В плотный контакт с Крокодилом Крокодиловичем Масяня вступил уже в доме моей лучшей подруги Ирки, куда мы отправились прямо из «Мира детства».
Человека, который неотступно следовал за нами по пятам от прилавка игрушечного магазина до стоянки такси, мы не заметили. Тем более мы не обратили никакого внимания на машину, увязавшуюся за нашим наемным экипажем.
Было морозное и солнечное февральское утро, обледенелые обочины дороги и заснеженные поля по обе ее стороны искрились, как бескрайний солончак, прорезанный караванной тропой. В синем небе редкой сетью растянулись перистые облака. Воздух был свежим, настроение прекрасным, и ничто не предвещало беды.
А когда ее что-нибудь предвещало?
3
– Неправильное название дали магазину игрушек, – сердито язвила Ирка, прислушиваясь к звукам ожесточенной пальбы, доносящимся из коридора.
Оружие для охоты на крокодила не только испускало из себя лучик, но и исторгало пугающие звуки.
– Надо было не просто «Мир детства» назвать, а шире – «Война и мир детства»! – сказала подруга.
– А-а-а-а! – страшно заорал крокодил, в очередной раз пораженный лазерным лучом.

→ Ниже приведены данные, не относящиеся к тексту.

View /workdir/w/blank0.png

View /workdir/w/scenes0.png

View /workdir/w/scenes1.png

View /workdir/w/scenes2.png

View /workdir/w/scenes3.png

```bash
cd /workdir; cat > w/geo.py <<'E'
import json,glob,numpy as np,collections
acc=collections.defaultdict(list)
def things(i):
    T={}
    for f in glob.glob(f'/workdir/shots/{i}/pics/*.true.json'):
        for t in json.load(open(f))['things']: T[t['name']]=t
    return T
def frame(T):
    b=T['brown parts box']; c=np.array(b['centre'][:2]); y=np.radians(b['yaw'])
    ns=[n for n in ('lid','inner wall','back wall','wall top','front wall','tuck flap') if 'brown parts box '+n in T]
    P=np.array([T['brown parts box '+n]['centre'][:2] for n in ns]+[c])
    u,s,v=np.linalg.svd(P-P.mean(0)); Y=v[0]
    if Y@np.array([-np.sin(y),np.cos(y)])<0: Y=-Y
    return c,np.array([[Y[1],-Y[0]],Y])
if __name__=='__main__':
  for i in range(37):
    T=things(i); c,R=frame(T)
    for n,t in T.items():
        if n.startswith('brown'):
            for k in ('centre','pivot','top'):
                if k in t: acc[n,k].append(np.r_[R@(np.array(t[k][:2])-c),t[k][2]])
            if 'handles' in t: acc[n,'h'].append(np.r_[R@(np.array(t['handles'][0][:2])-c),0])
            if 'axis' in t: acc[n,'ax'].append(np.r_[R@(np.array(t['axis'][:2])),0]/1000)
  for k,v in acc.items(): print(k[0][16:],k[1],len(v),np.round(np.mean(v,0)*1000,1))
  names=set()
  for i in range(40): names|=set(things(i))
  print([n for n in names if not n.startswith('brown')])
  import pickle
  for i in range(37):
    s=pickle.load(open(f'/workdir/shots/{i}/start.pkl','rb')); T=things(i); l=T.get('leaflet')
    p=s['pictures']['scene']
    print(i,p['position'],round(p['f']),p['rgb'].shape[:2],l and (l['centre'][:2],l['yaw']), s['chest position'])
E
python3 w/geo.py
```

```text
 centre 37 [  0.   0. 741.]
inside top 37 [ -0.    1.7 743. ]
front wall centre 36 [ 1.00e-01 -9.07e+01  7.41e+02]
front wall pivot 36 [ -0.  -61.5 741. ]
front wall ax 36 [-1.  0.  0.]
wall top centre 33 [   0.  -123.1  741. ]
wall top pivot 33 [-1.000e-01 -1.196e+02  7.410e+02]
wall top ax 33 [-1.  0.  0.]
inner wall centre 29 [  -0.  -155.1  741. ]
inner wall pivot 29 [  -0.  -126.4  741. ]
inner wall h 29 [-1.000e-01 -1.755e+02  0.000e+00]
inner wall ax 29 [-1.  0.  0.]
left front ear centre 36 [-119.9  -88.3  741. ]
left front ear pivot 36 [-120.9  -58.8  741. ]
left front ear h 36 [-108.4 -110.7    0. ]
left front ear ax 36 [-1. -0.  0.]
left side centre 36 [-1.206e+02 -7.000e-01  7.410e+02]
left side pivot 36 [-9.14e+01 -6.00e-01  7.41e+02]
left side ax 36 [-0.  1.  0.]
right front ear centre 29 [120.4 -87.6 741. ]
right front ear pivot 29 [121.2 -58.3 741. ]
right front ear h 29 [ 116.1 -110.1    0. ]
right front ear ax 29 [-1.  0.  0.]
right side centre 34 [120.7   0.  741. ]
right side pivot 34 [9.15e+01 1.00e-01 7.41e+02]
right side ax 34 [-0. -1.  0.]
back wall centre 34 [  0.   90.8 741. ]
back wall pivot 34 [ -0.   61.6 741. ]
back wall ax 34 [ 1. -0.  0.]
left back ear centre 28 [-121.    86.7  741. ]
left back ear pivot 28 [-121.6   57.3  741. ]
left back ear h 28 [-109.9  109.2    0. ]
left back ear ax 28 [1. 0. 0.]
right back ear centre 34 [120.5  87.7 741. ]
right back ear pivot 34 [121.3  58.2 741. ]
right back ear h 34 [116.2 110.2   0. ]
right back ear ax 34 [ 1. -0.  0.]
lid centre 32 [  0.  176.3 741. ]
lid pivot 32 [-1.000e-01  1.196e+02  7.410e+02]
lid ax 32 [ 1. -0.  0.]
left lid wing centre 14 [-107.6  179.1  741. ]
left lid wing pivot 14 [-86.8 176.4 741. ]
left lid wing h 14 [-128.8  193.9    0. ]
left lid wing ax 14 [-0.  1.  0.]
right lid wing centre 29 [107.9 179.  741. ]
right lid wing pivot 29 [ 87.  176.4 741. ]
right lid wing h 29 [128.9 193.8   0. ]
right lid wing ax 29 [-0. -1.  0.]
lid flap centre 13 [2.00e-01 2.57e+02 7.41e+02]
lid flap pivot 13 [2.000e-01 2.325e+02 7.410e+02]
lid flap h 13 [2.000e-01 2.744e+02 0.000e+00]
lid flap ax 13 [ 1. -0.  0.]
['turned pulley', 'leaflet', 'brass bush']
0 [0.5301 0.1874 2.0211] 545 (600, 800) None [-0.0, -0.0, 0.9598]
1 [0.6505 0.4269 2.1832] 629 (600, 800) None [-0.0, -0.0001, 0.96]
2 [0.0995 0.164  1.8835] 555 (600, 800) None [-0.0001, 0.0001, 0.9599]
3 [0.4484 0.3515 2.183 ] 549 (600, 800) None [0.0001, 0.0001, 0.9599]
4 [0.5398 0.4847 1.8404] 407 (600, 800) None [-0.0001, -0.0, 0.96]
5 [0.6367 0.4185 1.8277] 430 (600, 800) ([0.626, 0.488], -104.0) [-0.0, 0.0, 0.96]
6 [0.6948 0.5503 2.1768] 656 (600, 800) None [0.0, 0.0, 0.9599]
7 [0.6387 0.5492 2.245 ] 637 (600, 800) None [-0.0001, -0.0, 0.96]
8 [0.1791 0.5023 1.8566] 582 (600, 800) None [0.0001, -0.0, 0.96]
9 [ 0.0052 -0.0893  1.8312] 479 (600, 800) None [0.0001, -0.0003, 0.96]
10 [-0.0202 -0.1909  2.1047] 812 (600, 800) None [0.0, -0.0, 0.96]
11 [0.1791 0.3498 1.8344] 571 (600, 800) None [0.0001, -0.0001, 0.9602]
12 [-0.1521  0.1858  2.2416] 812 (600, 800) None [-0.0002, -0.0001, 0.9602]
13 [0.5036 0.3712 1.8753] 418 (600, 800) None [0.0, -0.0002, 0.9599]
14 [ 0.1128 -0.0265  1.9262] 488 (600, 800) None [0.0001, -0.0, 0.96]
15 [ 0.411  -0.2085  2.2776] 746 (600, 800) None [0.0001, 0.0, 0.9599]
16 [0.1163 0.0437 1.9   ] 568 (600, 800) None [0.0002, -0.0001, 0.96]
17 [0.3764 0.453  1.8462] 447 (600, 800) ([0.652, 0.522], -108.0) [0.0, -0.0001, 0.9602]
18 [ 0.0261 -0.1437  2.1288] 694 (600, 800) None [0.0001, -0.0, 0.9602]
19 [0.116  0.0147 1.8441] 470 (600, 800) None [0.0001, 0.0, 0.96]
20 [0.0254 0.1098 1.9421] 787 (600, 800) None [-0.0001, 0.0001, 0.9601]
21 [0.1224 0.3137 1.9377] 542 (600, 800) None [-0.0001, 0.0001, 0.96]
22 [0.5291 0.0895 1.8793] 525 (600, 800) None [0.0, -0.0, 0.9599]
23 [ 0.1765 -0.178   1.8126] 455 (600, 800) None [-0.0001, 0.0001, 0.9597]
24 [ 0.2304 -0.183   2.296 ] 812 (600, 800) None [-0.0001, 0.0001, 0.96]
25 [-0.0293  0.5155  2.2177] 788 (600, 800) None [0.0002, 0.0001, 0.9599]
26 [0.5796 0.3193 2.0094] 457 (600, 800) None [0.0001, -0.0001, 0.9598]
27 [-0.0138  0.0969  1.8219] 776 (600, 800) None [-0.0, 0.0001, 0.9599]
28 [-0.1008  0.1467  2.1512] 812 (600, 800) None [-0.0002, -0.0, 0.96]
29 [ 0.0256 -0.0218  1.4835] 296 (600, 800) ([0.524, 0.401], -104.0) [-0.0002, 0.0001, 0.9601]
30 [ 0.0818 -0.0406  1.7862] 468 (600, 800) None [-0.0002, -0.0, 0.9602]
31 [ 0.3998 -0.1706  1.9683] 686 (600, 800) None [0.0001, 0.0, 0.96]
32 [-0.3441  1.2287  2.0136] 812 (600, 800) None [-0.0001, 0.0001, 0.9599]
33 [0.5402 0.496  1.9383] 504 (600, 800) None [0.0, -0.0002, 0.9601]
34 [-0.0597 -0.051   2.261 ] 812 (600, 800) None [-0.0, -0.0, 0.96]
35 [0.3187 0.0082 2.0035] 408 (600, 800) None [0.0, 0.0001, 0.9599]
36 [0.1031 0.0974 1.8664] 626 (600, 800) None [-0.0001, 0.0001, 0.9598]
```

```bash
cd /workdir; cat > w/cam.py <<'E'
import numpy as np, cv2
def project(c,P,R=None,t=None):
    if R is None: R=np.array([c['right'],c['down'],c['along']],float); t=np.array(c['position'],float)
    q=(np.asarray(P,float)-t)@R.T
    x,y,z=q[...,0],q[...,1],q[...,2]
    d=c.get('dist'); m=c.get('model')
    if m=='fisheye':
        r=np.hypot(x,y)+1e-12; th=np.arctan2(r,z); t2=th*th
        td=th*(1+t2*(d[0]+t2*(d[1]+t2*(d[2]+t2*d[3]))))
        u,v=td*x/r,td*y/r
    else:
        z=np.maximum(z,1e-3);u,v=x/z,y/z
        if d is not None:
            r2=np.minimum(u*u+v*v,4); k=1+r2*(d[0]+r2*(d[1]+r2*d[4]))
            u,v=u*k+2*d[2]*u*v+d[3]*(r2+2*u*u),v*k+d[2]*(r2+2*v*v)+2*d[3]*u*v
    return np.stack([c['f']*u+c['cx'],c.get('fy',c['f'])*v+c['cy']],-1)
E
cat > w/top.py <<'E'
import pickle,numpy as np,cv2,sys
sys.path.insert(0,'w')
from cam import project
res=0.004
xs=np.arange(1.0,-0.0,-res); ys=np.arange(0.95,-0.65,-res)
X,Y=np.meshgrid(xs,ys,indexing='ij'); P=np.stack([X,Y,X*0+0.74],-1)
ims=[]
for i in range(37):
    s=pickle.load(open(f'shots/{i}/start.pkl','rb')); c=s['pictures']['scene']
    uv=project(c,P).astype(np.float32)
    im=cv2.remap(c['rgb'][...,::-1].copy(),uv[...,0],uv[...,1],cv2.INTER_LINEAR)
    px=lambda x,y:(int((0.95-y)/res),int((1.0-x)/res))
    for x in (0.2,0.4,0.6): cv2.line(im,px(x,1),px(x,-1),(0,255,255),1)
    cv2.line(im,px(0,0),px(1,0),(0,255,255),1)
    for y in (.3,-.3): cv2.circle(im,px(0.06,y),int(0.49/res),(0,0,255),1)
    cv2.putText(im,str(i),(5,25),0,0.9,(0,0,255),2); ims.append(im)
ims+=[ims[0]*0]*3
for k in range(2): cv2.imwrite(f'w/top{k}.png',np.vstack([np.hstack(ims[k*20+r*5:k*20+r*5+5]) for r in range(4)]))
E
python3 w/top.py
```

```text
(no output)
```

И он тут же без всякой паузы запел с большим чувством и ярко выраженным китайским акцентом:
– Пустя бегуть неуклюзя писиходы па лузям!
– Слово «писиходы» звучит как-то подозрительно! – покачав головой, заметила я. – Угадывается в нем что-то такое…
– Точно! Хотя зримо представить себе «писиходное» движение я лично затрудняюсь! – поддакнул Колян.
– Ма-а-амочка! – заревел Масяня. – Мамулечка! Посмотри, крокодильчик описался!
– Смотри-ка, не затруднился! – заметила я и выглянула в коридор.
Нежно-зеленый Крокодил Крокодилович затейливо петлял по полу, оставляя на линолеуме влажный след.
– Так вот, значит, каков он – писиход, бегущий по лужам! – пробормотала я.
И посмотрела в дальний конец коридора, где в тупике помещалась ванная комната. На полу у порога поблескивала россыпь микроскопических лужиц.
– Там кто-то что-то разбрызгал, – сообщила я Ирке.
Хозяйка дома тоже выглянула в коридор, поморгала, приглядываясь, и с нескрываемой досадой сказала:
– Опять Катька мокрыми руками на ходу трясла! Что за привычка такая дурацкая, руки помыть и полотенцем не вытереть! Ну никакого воспитания у девицы!
– Колюшка, уйдите с мокрого, поиграйте с крокодильчиком в комнате! – крикнула я Масяне. – Там ковер зеленый, совсем как травка, крокодилу очень понравится!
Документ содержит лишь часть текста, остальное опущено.